November 5, 2007
I've got so much to do in packing to leave Fairhope that it's too bad all I can think of is my own toe. A friend admonished, "Quit whining! It's only a toenail!" but I must say of everybody who heard about this surgery situation he is the only one who couldn't manage even a sympathetic swift intake of breath between the front teeth in empathizing the pain of toenail removal.
Every move I make is dictated by the raw meat that stands where there once was a proud and beautiful toenail. Yesterday I dropped a stack of catalogues I was transferring to the recycle bin on the toe. I also hit that foot against the unnoticed metal bottom of the bed when showing the room in the garage to potential buyers of my house. I was carrying silverware from the dishwasher to the drawer when a knife hit the floor, barely missing the toe. I have become temporarily obsessed with this little square inch of my body. I am grieving the toenail, big time.

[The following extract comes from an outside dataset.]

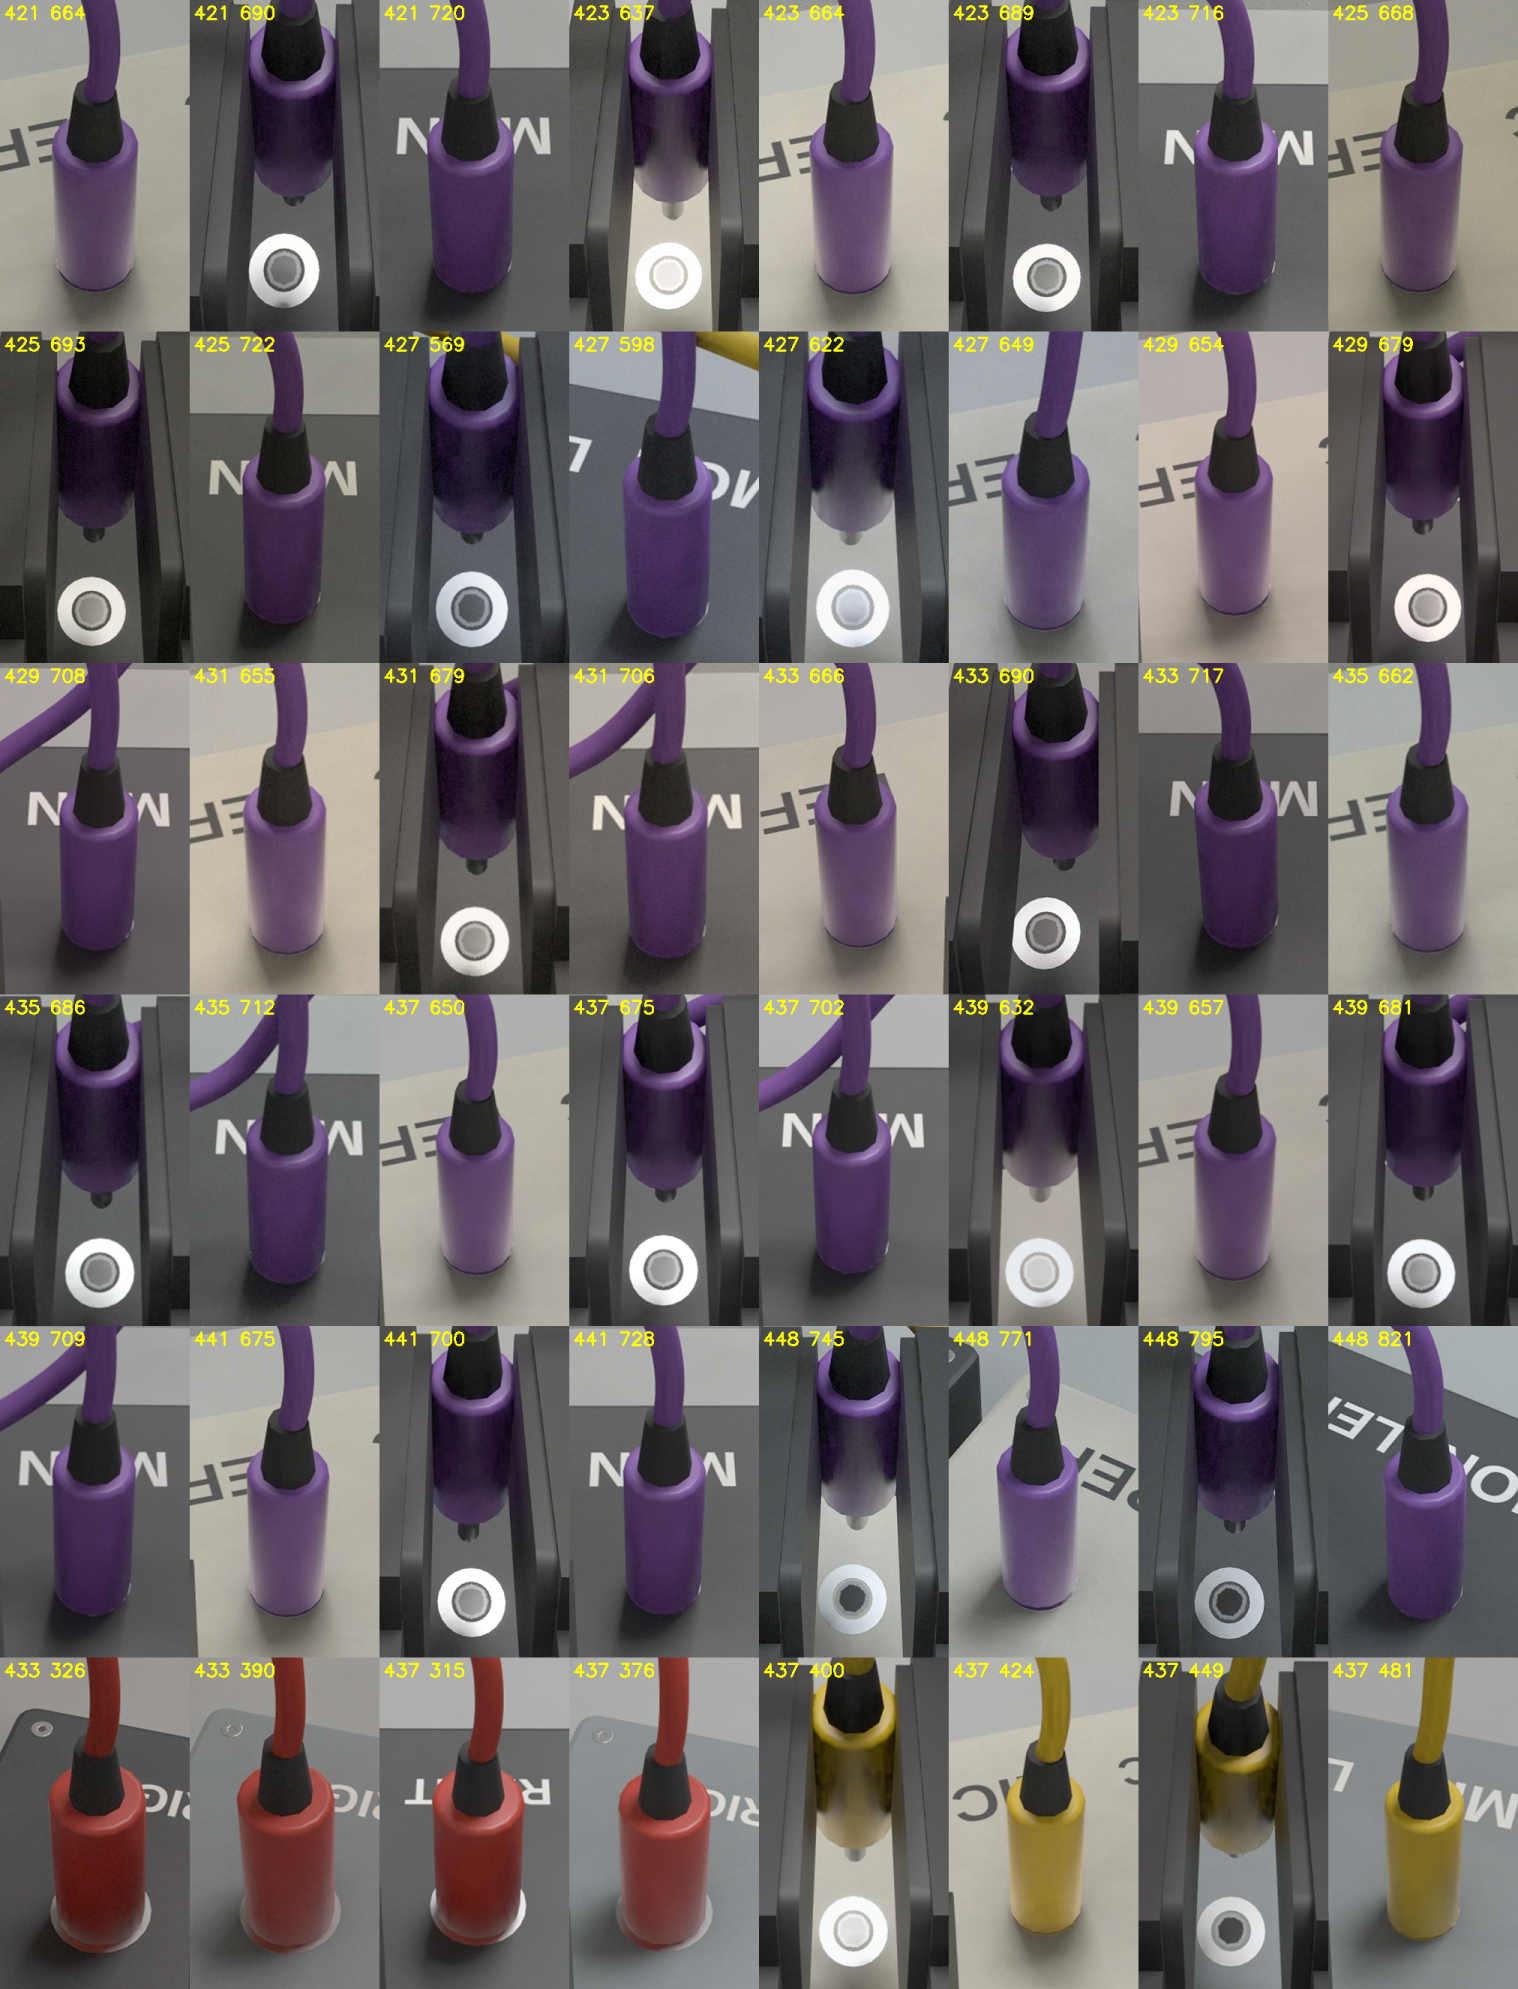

But I am planning the move anyway. I contacted the airline on the Internet and reserved my one-way flight. I am assembling moving cartons and looking at them, growing more anxious by the minute. Not anxious that I might be making a mistake, but anxious that I'm making such a big change.
Then there is the matter of saying goodbye. My friends are conferring: How are we to allow this? One wrote the other, "What shall we do when ML leaves, big toe and all. A font of information is gone!!!!" and the other forwarded that comment to me in an email.
He who received the "font of info" email wrote back, "Having met her as we did, and her accepting me and [my wife] as we are, makes her very special to me. Somehow, otherwise we would have never crossed paths. Like her blog intro says, a brainy woman ready for adventure, open to many things. I have not a clue really why she puts up with me, but I have enjoyed it for five or six years. I will miss having the opportunity to be in her company occasionally, and the hope of working together again. She's gotta go, ya know. So far there is none other and may never be. So, me reading a blog and her making rare posts will be something. And, do without,
I guess. [The wife, a Fairhope native] and her growing up friends that are here know stuff but not in the same sorta way, the organic way. She'll have her toe with her, nail or not, seeking new adventure in new surroundings more to her liking."
I suddenly felt like Dorothy in The Wizard of Oz , getting in that balloon with Toto and realizing what she was leaving behind. Was this friend my Wizard, or my cowardly lion? Not the scarecrow or the tin man, I am certain of that. But I could see my group of friends in all those roles. And I remembered being quoted in a newspaper interview when I first returned to Fairhope 19 years ago, saying, "I feel like Dorothy returning from Oz -- there's no place like home!"
Now Fairhope is Oz, and I'm getting in the balloon which has Delta written on its side at the Pensacola airport on November 30, to take off for unknown lands as well as known ones.
I would be abnormal indeed if I didn't have some apprehension amid the excitement of change coupled with the rush of a new phase of my life all at once. I'll have a sore toe, but I can deal with that. I'll have a lot of new tasks to face, and I can deal with them too even with the toe condition.
But what will I do when I'm looking for a familiar face among all the new ones? What will happen in Hoboken to diminish the magic of Fairhope?
Where have all the munchkins gone?
3 comments:
Wizard...wow...or maybe shucks, he is a fraud, a gimmick. Lion more likely, seeming fearless yet trembling in my skin though facing down whatever evil is before me. Wizard ,eh.
Now, let me see...Dorothy loved them all, and even though he was revealed to be a master of hokum, the Wizard was good at heart and the creator of a rather fabulous little universe. The lion was lovable and brave in his insecure way. The scarecrow was floppy and adorable and wise enough to protect and love those around him. And the tin man, although stiff and seemingly cold, had a warm place in him that turned out to be a heart.
Then there were the munchkins, who watched with delight as the odd trio tackled all the flying monkeys, good and bad witches, argumentative apple trees, and the other denizens of the environs of the Emerald City.
Readers, do you know who you are?
hmmmmmmmm.......wizards, flying monkeys, protective scarecrows, and a digital deformity to boot
(maybe). Our li'l Dorothy might be
doing mushrooms. When the buzz wears off, will the ooozing humanity of the crowded urban
metropolis warm the heart and bring tears of love? You betcha!?
The gleam and glitter of the emerald city made Dorothy forge ahead with all speed leaving her travel companions better off than before they met. Yet, the emerald city airship ride dumped her back where she came from, surrounded by the ones that loved her.
Could be that throbbing toe might remind you of the hearts left behind, the ones who wish the glitz of the emerald city to be at your finger tips, but not in the glamour of open toed shoes. Things
are not always as they seem upon attainment when they are sought after with too much intensity; the journey , not the destination.